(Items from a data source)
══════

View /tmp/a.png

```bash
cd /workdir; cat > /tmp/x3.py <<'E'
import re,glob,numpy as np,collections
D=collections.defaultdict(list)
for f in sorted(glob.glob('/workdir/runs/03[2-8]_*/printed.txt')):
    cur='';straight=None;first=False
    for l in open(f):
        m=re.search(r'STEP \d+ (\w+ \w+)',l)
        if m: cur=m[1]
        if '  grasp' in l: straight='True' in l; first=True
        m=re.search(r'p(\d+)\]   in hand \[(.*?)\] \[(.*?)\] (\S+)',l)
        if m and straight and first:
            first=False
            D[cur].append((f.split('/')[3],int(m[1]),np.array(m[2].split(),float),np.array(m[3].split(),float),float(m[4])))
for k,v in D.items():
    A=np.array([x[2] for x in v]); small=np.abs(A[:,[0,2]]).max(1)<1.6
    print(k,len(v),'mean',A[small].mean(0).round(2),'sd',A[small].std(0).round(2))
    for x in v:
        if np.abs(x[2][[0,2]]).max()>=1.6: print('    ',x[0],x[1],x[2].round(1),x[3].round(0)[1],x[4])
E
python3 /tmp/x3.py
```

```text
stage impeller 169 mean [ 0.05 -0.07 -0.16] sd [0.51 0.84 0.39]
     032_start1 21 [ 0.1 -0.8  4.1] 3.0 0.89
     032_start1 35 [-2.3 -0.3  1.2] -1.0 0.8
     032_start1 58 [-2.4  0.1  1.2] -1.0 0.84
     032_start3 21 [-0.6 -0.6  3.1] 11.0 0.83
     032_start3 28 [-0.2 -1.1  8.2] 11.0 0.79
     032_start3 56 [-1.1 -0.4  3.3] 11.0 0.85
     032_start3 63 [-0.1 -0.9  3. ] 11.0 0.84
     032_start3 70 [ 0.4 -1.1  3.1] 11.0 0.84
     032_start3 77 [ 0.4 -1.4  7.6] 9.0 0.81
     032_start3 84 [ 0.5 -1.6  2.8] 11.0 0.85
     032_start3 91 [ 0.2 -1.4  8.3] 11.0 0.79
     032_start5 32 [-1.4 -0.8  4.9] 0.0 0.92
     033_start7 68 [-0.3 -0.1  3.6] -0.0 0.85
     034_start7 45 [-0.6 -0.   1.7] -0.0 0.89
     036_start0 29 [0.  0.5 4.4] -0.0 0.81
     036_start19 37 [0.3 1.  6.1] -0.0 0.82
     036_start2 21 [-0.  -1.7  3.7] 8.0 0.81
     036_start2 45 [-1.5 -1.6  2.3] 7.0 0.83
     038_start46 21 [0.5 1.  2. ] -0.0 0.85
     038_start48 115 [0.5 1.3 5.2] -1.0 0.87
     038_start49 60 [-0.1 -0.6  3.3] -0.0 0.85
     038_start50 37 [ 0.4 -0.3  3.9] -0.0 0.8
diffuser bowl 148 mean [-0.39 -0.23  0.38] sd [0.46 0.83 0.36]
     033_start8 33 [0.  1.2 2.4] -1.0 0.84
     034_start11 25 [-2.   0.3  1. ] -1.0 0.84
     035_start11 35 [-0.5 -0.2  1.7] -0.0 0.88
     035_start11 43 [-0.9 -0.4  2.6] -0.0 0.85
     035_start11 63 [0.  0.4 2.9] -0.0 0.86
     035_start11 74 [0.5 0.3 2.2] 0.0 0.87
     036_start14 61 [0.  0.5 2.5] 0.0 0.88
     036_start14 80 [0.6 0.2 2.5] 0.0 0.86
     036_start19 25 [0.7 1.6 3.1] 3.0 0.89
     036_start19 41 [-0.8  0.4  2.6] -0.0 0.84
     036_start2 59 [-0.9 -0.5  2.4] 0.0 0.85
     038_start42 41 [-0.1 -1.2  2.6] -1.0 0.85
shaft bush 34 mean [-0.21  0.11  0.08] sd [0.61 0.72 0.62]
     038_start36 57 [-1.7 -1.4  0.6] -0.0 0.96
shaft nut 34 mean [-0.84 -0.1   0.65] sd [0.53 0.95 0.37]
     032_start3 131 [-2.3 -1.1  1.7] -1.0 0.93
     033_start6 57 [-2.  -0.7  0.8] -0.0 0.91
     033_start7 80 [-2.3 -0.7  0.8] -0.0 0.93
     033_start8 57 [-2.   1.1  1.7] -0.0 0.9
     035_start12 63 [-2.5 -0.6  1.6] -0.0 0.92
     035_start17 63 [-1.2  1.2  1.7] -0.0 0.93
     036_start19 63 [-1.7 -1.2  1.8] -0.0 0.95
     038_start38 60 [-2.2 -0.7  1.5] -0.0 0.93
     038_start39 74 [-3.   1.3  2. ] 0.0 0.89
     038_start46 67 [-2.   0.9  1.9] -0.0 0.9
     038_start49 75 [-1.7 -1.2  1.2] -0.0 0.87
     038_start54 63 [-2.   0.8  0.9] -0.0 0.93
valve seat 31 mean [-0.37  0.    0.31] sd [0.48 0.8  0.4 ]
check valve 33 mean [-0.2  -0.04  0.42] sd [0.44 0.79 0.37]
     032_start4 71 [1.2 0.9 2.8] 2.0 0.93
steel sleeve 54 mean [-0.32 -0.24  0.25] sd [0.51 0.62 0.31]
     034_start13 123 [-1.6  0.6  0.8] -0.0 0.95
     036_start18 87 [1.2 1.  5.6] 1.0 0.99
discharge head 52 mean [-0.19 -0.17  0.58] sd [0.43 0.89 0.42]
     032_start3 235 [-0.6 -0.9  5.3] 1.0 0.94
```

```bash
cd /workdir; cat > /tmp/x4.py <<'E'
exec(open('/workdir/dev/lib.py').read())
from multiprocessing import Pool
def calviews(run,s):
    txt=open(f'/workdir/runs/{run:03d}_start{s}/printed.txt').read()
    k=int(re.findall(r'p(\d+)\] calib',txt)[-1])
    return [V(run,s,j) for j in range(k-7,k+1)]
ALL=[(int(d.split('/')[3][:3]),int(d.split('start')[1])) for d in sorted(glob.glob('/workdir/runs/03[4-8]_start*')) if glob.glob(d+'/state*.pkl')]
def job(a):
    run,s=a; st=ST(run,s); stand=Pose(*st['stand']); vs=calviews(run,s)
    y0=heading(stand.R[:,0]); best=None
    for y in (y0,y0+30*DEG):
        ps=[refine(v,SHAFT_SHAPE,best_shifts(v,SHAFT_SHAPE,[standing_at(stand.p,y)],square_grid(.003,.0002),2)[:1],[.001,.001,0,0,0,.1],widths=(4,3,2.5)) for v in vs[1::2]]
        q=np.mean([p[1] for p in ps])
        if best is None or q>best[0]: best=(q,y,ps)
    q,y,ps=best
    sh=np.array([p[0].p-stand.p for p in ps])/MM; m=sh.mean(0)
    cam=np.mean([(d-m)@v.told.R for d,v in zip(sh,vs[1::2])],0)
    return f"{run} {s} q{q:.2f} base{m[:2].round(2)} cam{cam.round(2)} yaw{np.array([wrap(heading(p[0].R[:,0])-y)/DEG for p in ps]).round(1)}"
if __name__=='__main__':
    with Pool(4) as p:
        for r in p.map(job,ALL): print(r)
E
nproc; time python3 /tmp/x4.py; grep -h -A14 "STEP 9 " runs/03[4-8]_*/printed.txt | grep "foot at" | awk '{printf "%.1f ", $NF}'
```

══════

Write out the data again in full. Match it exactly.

View /tmp/a.png

```bash
cd /workdir; cat > /tmp/x3.py <<'E'
import re,glob,numpy as np,collections
D=collections.defaultdict(list)
for f in sorted(glob.glob('/workdir/runs/03[2-8]_*/printed.txt')):
    cur='';straight=None;first=False
    for l in open(f):
        m=re.search(r'STEP \d+ (\w+ \w+)',l)
        if m: cur=m[1]
        if '  grasp' in l: straight='True' in l; first=True
        m=re.search(r'p(\d+)\]   in hand \[(.*?)\] \[(.*?)\] (\S+)',l)
        if m and straight and first:
            first=False
            D[cur].append((f.split('/')[3],int(m[1]),np.array(m[2].split(),float),np.array(m[3].split(),float),float(m[4])))
for k,v in D.items():
    A=np.array([x[2] for x in v]); small=np.abs(A[:,[0,2]]).max(1)<1.6
    print(k,len(v),'mean',A[small].mean(0).round(2),'sd',A[small].std(0).round(2))
    for x in v:
        if np.abs(x[2][[0,2]]).max()>=1.6: print('    ',x[0],x[1],x[2].round(1),x[3].round(0)[1],x[4])
E
python3 /tmp/x3.py
```

```text
stage impeller 169 mean [ 0.05 -0.07 -0.16] sd [0.51 0.84 0.39]
     032_start1 21 [ 0.1 -0.8  4.1] 3.0 0.89
     032_start1 35 [-2.3 -0.3  1.2] -1.0 0.8
     032_start1 58 [-2.4  0.1  1.2] -1.0 0.84
     032_start3 21 [-0.6 -0.6  3.1] 11.0 0.83
     032_start3 28 [-0.2 -1.1  8.2] 11.0 0.79
     032_start3 56 [-1.1 -0.4  3.3] 11.0 0.85
     032_start3 63 [-0.1 -0.9  3. ] 11.0 0.84
     032_start3 70 [ 0.4 -1.1  3.1] 11.0 0.84
     032_start3 77 [ 0.4 -1.4  7.6] 9.0 0.81
     032_start3 84 [ 0.5 -1.6  2.8] 11.0 0.85
     032_start3 91 [ 0.2 -1.4  8.3] 11.0 0.79
     032_start5 32 [-1.4 -0.8  4.9] 0.0 0.92
     033_start7 68 [-0.3 -0.1  3.6] -0.0 0.85
     034_start7 45 [-0.6 -0.   1.7] -0.0 0.89
     036_start0 29 [0.  0.5 4.4] -0.0 0.81
     036_start19 37 [0.3 1.  6.1] -0.0 0.82
     036_start2 21 [-0.  -1.7  3.7] 8.0 0.81
     036_start2 45 [-1.5 -1.6  2.3] 7.0 0.83
     038_start46 21 [0.5 1.  2. ] -0.0 0.85
     038_start48 115 [0.5 1.3 5.2] -1.0 0.87
     038_start49 60 [-0.1 -0.6  3.3] -0.0 0.85
     038_start50 37 [ 0.4 -0.3  3.9] -0.0 0.8
diffuser bowl 148 mean [-0.39 -0.23  0.38] sd [0.46 0.83 0.36]
     033_start8 33 [0.  1.2 2.4] -1.0 0.84
     034_start11 25 [-2.   0.3  1. ] -1.0 0.84
     035_start11 35 [-0.5 -0.2  1.7] -0.0 0.88
     035_start11 43 [-0.9 -0.4  2.6] -0.0 0.85
     035_start11 63 [0.  0.4 2.9] -0.0 0.86
     035_start11 74 [0.5 0.3 2.2] 0.0 0.87
     036_start14 61 [0.  0.5 2.5] 0.0 0.88
     036_start14 80 [0.6 0.2 2.5] 0.0 0.86
     036_start19 25 [0.7 1.6 3.1] 3.0 0.89
     036_start19 41 [-0.8  0.4  2.6] -0.0 0.84
     036_start2 59 [-0.9 -0.5  2.4] 0.0 0.85
     038_start42 41 [-0.1 -1.2  2.6] -1.0 0.85
shaft bush 34 mean [-0.21  0.11  0.08] sd [0.61 0.72 0.62]
     038_start36 57 [-1.7 -1.4  0.6] -0.0 0.96
shaft nut 34 mean [-0.84 -0.1   0.65] sd [0.53 0.95 0.37]
     032_start3 131 [-2.3 -1.1  1.7] -1.0 0.93
     033_start6 57 [-2.  -0.7  0.8] -0.0 0.91
     033_start7 80 [-2.3 -0.7  0.8] -0.0 0.93
     033_start8 57 [-2.   1.1  1.7] -0.0 0.9
     035_start12 63 [-2.5 -0.6  1.6] -0.0 0.92
     035_start17 63 [-1.2  1.2  1.7] -0.0 0.93
     036_start19 63 [-1.7 -1.2  1.8] -0.0 0.95
     038_start38 60 [-2.2 -0.7  1.5] -0.0 0.93
     038_start39 74 [-3.   1.3  2. ] 0.0 0.89
     038_start46 67 [-2.   0.9  1.9] -0.0 0.9
     038_start49 75 [-1.7 -1.2  1.2] -0.0 0.87
     038_start54 63 [-2.   0.8  0.9] -0.0 0.93
valve seat 31 mean [-0.37  0.    0.31] sd [0.48 0.8  0.4 ]
check valve 33 mean [-0.2  -0.04  0.42] sd [0.44 0.79 0.37]
     032_start4 71 [1.2 0.9 2.8] 2.0 0.93
steel sleeve 54 mean [-0.32 -0.24  0.25] sd [0.51 0.62 0.31]
     034_start13 123 [-1.6  0.6  0.8] -0.0 0.95
     036_start18 87 [1.2 1.  5.6] 1.0 0.99
discharge head 52 mean [-0.19 -0.17  0.58] sd [0.43 0.89 0.42]
     032_start3 235 [-0.6 -0.9  5.3] 1.0 0.94
```

```bash
cd /workdir; cat > /tmp/x4.py <<'E'
exec(open('/workdir/dev/lib.py').read())
from multiprocessing import Pool
def calviews(run,s):
    txt=open(f'/workdir/runs/{run:03d}_start{s}/printed.txt').read()
    k=int(re.findall(r'p(\d+)\] calib',txt)[-1])
    return [V(run,s,j) for j in range(k-7,k+1)]
ALL=[(int(d.split('/')[3][:3]),int(d.split('start')[1])) for d in sorted(glob.glob('/workdir/runs/03[4-8]_start*')) if glob.glob(d+'/state*.pkl')]
def job(a):
    run,s=a; st=ST(run,s); stand=Pose(*st['stand']); vs=calviews(run,s)
    y0=heading(stand.R[:,0]); best=None
    for y in (y0,y0+30*DEG):
        ps=[refine(v,SHAFT_SHAPE,best_shifts(v,SHAFT_SHAPE,[standing_at(stand.p,y)],square_grid(.003,.0002),2)[:1],[.001,.001,0,0,0,.1],widths=(4,3,2.5)) for v in vs[1::2]]
        q=np.mean([p[1] for p in ps])
        if best is None or q>best[0]: best=(q,y,ps)
    q,y,ps=best
    sh=np.array([p[0].p-stand.p for p in ps])/MM; m=sh.mean(0)
    cam=np.mean([(d-m)@v.told.R for d,v in zip(sh,vs[1::2])],0)
    return f"{run} {s} q{q:.2f} base{m[:2].round(2)} cam{cam.round(2)} yaw{np.array([wrap(heading(p[0].R[:,0])-y)/DEG for p in ps]).round(1)}"
if __name__=='__main__':
    with Pool(4) as p:
        for r in p.map(job,ALL): print(r)
E
nproc; time python3 /tmp/x4.py; grep -h -A14 "STEP 9 " runs/03[4-8]_*/printed.txt | grep "foot at" | awk '{printf "%.1f ", $NF}'
```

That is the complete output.